Is Ablation Rx the Best First Choice for A-Fib?
By Amy Norton HealthDay Reporter
TUESDAY, Nov. 17, 2020 (HealthDay News) — A procedure that freezes bits of heart tissue may be a better option than medication for people with atrial fibrillation (a-fib, or AF), two clinical trials have found.
A-fib is a common heart arrhythmia in which the organ’s upper chambers (the atria) beat erratically. Though it is not immediately life-threatening, over time it can lead to complications like heart failure, or blood clots that cause a stroke.
Right now, the standard first-line treatment is medication, said Dr. Jason Andrade, lead researcher on one of the new studies.
Those drugs help control the heart’s rate and rhythm.
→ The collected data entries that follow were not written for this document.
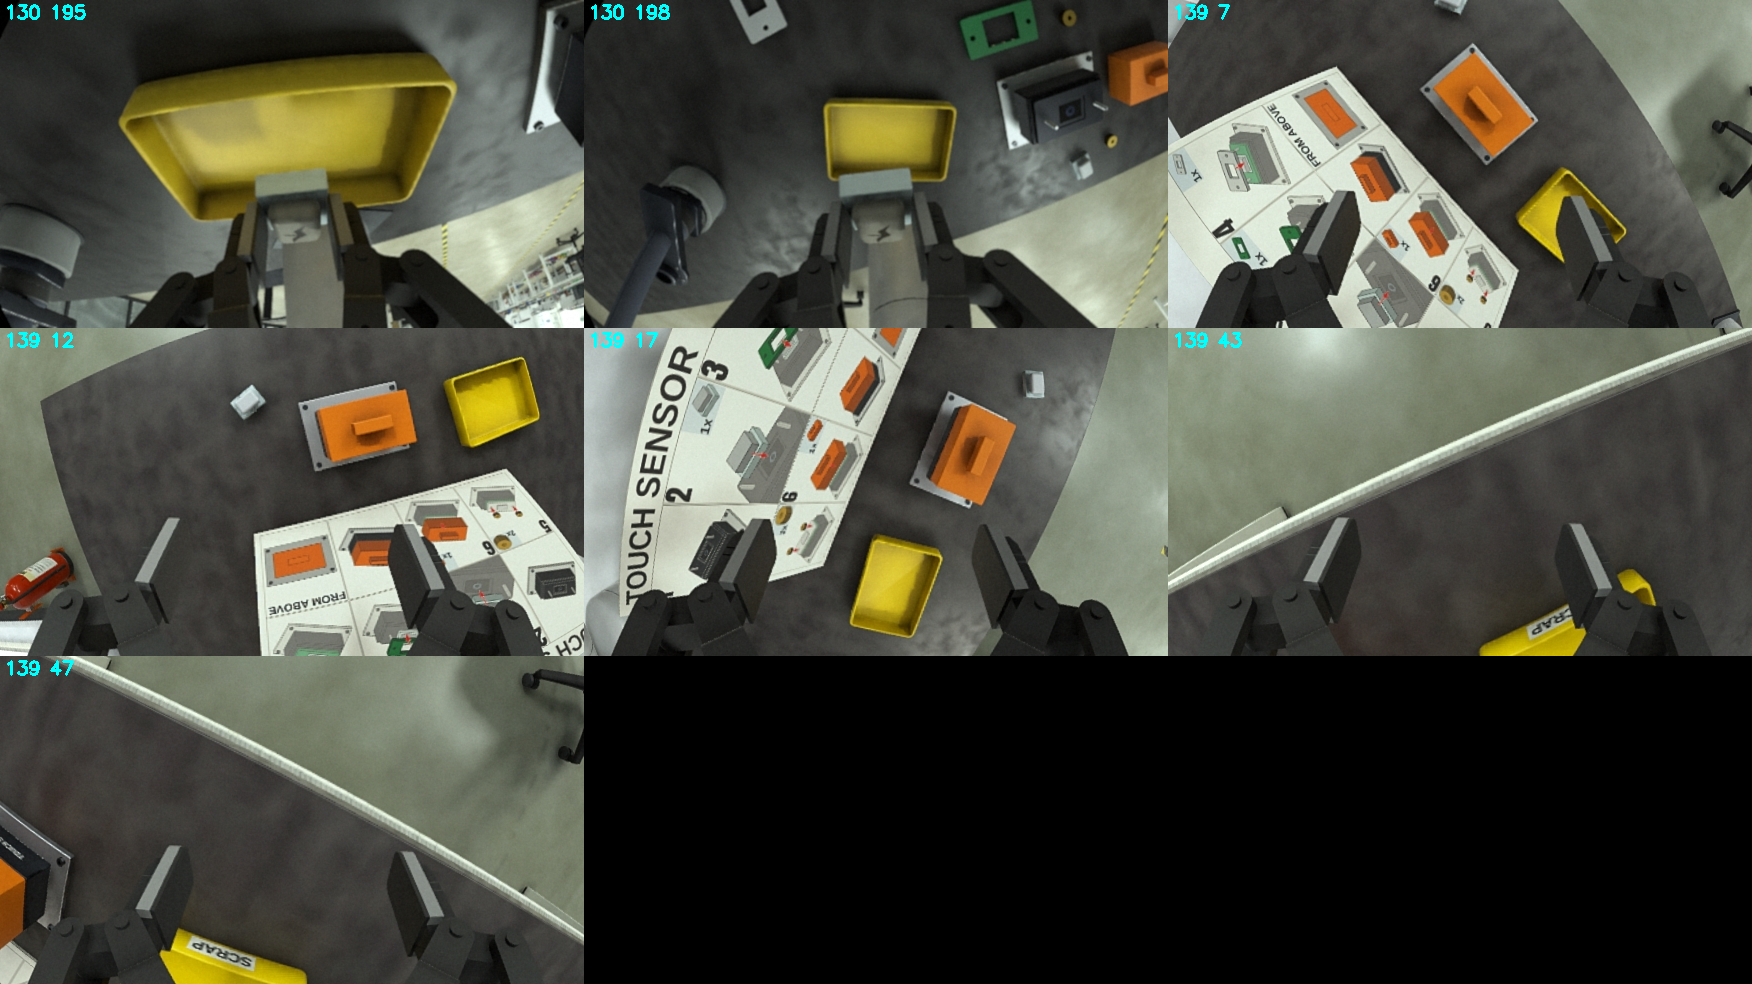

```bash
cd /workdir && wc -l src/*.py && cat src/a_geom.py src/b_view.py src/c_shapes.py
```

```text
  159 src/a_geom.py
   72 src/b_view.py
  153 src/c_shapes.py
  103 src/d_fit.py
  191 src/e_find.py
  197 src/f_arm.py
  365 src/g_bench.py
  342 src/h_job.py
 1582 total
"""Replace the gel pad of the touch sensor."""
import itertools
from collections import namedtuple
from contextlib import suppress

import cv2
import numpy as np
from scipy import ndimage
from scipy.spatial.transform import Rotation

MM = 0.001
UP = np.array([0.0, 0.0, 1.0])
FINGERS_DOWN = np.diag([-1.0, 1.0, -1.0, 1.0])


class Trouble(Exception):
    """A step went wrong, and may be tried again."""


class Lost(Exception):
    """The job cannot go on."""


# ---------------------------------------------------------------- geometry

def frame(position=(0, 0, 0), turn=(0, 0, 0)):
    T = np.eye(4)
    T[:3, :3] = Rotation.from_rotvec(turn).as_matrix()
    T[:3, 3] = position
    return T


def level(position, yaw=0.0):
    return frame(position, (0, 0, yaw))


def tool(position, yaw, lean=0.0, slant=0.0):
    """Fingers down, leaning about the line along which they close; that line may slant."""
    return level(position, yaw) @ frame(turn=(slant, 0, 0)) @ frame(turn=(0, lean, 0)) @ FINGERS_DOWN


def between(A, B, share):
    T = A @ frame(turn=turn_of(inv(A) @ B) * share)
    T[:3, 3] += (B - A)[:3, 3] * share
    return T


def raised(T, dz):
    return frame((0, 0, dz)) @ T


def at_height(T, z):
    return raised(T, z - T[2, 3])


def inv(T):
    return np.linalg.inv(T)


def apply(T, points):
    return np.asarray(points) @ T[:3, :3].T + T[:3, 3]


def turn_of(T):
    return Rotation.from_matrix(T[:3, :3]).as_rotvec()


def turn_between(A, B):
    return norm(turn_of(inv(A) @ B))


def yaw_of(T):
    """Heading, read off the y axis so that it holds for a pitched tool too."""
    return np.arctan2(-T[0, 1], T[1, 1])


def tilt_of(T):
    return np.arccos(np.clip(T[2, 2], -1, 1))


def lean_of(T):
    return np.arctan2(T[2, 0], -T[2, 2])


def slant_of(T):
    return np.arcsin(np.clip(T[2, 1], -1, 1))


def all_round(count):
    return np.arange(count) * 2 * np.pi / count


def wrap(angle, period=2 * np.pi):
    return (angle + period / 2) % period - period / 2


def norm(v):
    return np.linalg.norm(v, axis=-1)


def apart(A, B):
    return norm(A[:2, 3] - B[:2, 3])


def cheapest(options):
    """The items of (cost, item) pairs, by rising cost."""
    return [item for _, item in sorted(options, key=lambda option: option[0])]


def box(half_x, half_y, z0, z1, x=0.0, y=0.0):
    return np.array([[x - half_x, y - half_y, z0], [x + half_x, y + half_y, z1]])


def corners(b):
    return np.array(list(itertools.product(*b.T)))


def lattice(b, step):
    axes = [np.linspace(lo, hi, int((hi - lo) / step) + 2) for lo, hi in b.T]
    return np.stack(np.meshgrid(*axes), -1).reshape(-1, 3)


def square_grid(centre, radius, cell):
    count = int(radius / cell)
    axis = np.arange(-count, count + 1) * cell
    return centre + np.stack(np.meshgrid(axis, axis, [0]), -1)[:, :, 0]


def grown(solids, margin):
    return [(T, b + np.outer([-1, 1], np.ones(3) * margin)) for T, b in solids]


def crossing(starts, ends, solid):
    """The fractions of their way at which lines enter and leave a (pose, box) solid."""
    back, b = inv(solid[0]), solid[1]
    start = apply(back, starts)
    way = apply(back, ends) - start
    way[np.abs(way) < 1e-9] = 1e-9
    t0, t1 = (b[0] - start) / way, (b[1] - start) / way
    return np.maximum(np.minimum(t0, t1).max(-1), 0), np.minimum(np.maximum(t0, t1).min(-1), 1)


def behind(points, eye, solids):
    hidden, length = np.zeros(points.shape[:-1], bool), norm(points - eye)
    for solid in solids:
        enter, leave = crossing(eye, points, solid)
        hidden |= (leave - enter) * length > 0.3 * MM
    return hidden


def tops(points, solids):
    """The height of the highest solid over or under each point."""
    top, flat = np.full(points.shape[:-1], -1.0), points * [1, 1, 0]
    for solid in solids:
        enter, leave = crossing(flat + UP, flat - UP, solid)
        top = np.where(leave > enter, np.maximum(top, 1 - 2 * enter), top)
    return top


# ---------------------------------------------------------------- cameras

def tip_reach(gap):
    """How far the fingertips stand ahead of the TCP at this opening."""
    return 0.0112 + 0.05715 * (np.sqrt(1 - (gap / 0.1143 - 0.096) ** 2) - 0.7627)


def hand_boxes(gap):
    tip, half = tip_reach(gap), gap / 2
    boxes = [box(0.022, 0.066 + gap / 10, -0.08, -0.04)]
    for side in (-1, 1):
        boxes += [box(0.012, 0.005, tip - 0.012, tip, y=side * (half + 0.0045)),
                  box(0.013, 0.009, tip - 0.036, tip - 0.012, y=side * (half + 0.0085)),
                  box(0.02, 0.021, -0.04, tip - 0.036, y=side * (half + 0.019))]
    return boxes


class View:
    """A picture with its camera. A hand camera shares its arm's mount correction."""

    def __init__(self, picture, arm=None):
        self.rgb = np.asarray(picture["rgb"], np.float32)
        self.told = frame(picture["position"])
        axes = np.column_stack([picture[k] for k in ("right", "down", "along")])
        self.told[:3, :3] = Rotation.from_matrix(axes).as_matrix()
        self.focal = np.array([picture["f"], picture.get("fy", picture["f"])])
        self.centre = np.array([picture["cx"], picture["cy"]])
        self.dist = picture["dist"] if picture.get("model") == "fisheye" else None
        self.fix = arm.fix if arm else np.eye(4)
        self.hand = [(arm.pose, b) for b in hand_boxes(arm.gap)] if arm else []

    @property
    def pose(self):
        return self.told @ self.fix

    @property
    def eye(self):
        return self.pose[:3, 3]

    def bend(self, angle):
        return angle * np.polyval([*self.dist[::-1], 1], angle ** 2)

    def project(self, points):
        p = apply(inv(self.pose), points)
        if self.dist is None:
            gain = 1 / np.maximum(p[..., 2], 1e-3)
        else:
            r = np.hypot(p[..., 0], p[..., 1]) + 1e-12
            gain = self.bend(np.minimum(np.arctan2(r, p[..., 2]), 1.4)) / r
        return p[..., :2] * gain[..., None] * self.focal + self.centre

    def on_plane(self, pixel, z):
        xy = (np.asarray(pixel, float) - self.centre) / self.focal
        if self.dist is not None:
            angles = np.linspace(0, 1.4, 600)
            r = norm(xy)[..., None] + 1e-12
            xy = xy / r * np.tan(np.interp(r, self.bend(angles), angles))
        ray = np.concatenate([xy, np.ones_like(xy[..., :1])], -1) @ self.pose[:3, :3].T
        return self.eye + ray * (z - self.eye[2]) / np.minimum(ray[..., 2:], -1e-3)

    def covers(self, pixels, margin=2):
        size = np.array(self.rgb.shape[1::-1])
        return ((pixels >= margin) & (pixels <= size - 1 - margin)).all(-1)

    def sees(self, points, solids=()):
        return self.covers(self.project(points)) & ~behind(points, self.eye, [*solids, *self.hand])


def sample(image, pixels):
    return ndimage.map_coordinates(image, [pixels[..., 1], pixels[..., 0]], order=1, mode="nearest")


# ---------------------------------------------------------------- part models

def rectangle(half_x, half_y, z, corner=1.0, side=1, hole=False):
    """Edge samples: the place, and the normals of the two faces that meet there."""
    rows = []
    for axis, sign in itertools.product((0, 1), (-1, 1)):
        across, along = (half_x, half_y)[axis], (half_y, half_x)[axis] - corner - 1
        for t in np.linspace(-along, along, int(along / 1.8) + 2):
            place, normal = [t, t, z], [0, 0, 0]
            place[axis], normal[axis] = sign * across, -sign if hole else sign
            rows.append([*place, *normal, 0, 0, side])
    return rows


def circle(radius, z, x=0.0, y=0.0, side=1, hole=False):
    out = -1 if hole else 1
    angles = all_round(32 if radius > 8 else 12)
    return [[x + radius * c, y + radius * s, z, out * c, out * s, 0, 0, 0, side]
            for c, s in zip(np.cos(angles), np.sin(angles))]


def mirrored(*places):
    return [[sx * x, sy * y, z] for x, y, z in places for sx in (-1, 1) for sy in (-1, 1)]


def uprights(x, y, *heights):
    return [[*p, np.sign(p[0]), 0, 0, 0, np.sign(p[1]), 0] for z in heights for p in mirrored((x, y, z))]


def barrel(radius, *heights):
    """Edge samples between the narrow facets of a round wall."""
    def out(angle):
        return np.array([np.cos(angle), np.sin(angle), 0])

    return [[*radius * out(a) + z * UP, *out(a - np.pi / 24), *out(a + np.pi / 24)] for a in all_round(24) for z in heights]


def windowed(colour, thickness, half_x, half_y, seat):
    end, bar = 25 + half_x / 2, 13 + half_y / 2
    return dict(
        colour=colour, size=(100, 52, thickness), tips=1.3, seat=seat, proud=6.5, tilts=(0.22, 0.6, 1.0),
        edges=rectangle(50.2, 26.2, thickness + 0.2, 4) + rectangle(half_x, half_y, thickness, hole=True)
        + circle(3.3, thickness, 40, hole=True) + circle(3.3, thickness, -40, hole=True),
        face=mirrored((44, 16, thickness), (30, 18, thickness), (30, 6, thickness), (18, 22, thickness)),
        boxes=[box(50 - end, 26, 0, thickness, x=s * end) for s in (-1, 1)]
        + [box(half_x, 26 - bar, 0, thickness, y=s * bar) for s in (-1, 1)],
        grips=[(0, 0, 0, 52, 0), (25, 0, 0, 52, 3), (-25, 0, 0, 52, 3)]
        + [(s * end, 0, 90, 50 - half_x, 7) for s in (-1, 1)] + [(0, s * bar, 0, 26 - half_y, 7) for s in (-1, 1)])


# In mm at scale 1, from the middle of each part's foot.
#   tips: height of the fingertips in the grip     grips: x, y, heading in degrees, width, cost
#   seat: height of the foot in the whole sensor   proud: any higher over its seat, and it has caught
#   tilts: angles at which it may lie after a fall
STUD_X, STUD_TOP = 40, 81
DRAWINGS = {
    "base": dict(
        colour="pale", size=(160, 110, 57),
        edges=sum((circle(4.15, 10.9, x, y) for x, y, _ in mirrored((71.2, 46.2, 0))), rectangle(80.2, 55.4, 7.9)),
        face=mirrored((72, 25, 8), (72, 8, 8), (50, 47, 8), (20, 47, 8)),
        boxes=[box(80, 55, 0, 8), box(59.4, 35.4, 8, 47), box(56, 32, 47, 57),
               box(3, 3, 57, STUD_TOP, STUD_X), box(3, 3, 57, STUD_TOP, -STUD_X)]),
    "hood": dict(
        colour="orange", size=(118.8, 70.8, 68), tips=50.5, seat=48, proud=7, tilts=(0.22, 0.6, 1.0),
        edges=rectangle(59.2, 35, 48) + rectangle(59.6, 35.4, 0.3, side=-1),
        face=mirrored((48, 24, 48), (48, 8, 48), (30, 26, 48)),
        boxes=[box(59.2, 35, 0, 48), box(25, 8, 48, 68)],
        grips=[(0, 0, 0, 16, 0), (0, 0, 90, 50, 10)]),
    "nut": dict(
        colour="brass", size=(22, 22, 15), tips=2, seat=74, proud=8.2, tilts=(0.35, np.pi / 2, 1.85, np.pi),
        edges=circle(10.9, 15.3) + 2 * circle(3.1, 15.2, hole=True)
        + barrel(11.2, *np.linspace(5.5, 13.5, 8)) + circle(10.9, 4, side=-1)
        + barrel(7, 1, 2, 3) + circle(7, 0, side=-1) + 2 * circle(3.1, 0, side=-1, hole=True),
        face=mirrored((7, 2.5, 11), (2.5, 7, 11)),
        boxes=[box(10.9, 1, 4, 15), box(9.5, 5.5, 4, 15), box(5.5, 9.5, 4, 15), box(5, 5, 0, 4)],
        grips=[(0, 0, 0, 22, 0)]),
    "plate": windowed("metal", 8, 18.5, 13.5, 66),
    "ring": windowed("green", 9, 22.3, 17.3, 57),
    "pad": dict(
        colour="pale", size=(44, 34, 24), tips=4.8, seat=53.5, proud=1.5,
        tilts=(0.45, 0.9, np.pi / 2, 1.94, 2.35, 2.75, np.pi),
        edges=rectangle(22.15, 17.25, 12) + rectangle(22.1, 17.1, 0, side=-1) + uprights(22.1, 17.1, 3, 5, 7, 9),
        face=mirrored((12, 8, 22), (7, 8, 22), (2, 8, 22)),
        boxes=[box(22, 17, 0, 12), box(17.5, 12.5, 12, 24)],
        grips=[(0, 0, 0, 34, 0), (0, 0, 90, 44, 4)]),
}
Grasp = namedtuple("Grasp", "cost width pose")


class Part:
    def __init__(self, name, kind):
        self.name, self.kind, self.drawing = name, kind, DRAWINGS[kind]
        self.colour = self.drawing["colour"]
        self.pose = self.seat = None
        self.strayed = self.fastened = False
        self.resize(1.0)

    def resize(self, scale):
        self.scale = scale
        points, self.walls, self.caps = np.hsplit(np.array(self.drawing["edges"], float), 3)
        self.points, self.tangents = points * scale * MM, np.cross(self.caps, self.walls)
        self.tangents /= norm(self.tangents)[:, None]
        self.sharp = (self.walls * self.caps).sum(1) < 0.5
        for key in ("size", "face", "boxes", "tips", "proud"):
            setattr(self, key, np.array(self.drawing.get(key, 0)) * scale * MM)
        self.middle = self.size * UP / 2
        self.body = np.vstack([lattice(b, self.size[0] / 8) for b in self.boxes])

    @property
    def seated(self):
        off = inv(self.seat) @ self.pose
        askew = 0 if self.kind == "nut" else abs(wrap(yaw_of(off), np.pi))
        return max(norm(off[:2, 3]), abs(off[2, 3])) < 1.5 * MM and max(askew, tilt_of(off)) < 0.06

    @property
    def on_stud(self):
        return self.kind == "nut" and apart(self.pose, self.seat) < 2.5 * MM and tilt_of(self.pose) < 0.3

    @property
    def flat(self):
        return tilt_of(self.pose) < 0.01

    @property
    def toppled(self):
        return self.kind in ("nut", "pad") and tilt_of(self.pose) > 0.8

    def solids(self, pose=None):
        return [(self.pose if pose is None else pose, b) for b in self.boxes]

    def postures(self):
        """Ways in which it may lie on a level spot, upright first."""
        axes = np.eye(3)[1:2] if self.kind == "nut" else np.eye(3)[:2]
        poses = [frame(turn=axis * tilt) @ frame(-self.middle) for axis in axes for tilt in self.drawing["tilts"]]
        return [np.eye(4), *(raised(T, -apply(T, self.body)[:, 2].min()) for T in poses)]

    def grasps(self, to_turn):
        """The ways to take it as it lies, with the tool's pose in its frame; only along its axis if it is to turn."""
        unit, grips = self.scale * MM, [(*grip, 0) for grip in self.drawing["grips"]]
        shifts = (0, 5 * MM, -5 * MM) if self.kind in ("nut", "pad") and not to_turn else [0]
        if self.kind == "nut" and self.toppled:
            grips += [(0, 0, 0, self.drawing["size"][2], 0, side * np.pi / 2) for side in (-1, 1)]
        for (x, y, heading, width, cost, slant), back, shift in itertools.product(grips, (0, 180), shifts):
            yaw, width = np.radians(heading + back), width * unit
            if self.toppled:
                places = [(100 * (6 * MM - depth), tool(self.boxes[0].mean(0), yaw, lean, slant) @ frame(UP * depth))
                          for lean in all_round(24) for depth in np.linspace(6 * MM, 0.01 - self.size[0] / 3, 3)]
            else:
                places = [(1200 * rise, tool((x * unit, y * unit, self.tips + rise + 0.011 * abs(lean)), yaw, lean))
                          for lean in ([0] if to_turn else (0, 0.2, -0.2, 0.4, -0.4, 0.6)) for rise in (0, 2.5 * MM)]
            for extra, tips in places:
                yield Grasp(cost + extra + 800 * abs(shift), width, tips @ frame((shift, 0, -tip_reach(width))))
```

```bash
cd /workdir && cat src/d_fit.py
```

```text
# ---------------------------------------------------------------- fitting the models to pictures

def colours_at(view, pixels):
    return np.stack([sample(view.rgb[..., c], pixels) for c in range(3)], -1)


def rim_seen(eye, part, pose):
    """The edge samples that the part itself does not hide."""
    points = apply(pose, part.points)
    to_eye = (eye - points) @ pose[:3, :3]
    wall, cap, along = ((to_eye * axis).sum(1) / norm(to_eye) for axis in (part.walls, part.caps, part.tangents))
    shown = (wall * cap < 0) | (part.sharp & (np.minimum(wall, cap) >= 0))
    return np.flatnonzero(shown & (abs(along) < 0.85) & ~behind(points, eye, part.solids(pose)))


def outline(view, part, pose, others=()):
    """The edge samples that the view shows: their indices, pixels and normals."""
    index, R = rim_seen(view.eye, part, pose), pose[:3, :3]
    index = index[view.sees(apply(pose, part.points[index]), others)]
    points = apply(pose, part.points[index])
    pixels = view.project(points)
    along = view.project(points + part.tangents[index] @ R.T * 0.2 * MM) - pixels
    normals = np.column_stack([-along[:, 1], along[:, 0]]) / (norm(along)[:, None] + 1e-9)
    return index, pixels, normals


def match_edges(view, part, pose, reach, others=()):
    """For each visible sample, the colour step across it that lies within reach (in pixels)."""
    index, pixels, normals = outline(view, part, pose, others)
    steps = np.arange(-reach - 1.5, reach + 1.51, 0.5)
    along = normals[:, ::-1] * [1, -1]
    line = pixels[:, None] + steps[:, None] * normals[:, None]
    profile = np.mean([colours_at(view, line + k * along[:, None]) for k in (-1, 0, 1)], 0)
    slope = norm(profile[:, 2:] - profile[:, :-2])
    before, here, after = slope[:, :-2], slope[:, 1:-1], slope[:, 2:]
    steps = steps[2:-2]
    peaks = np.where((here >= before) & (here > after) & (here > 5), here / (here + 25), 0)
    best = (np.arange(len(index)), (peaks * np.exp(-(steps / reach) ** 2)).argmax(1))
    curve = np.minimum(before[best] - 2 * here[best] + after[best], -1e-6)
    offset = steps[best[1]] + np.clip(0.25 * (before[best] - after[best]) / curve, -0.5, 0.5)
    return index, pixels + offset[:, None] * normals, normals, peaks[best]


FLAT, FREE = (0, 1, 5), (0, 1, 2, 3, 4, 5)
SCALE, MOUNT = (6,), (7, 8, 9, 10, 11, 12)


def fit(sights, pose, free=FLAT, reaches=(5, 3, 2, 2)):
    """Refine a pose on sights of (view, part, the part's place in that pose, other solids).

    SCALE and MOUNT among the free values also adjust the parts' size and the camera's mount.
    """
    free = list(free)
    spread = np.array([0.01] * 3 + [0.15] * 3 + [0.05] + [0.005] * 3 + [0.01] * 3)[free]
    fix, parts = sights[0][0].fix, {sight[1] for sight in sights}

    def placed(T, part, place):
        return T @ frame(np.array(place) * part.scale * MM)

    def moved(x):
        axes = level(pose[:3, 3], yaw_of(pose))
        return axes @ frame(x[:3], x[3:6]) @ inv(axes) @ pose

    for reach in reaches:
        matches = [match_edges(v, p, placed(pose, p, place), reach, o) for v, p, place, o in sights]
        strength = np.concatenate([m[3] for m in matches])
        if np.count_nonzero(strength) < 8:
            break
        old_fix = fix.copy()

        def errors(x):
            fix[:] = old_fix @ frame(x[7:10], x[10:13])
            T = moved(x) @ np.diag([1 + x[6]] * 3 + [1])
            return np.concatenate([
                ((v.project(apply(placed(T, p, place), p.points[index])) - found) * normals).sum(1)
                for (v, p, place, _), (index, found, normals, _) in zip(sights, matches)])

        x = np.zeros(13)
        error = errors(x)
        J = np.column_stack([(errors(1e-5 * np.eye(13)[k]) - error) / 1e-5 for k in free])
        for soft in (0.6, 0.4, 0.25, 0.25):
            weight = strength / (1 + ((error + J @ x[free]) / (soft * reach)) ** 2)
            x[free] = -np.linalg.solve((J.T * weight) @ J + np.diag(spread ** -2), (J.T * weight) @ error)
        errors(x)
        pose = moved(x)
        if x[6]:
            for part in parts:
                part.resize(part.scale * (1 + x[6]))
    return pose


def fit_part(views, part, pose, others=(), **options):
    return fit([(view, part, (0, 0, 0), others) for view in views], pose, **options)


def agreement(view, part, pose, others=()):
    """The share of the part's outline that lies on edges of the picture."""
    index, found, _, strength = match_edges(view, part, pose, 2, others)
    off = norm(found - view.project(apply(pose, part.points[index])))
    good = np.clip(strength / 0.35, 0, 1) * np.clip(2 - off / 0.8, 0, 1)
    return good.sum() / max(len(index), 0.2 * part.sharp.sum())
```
If they fail to do that, patients may move on to another option called ablation. It’s a minimally invasive procedure in which doctors use heat or cold to destroy bits of heart tissue that are generating the faulty electrical signal causing the arrhythmia.
The two new trials challenged the notion that ablation should only be a second option.
“The approach with medications is largely treating a symptom,” said Andrade, who directs the Atrial Fibrillation Clinic at Vancouver General Hospital in British Columbia, Canada. “If we start with an ablation, we may be able to fix atrial fibrillation early in its course, which potentially means reducing the risk of stroke and other heart problems down the road.”
His team found that ablation was, in fact, a better first-line treatment.
A-fib patients who underwent ablation were half as likely to have an arrhythmia episode in the following year compared to patients on medication. And they were 61% less likely to have an episode that caused symptoms.
The findings were simultaneously published Nov. 16 in the New England Journal of Medicine and reported at an online meeting of the American Heart Association.
“Ablation is more successful than medication for AF, though neither is 100%,” said Dr. Nieca Goldberg, an AHA spokeswoman and cardiologist at NYU Langone Health in New York City.
She noted that longer-term results are still needed, since trial patients were followed for only a year. “But I don’t think medication will become any more effective over time,” Goldberg added.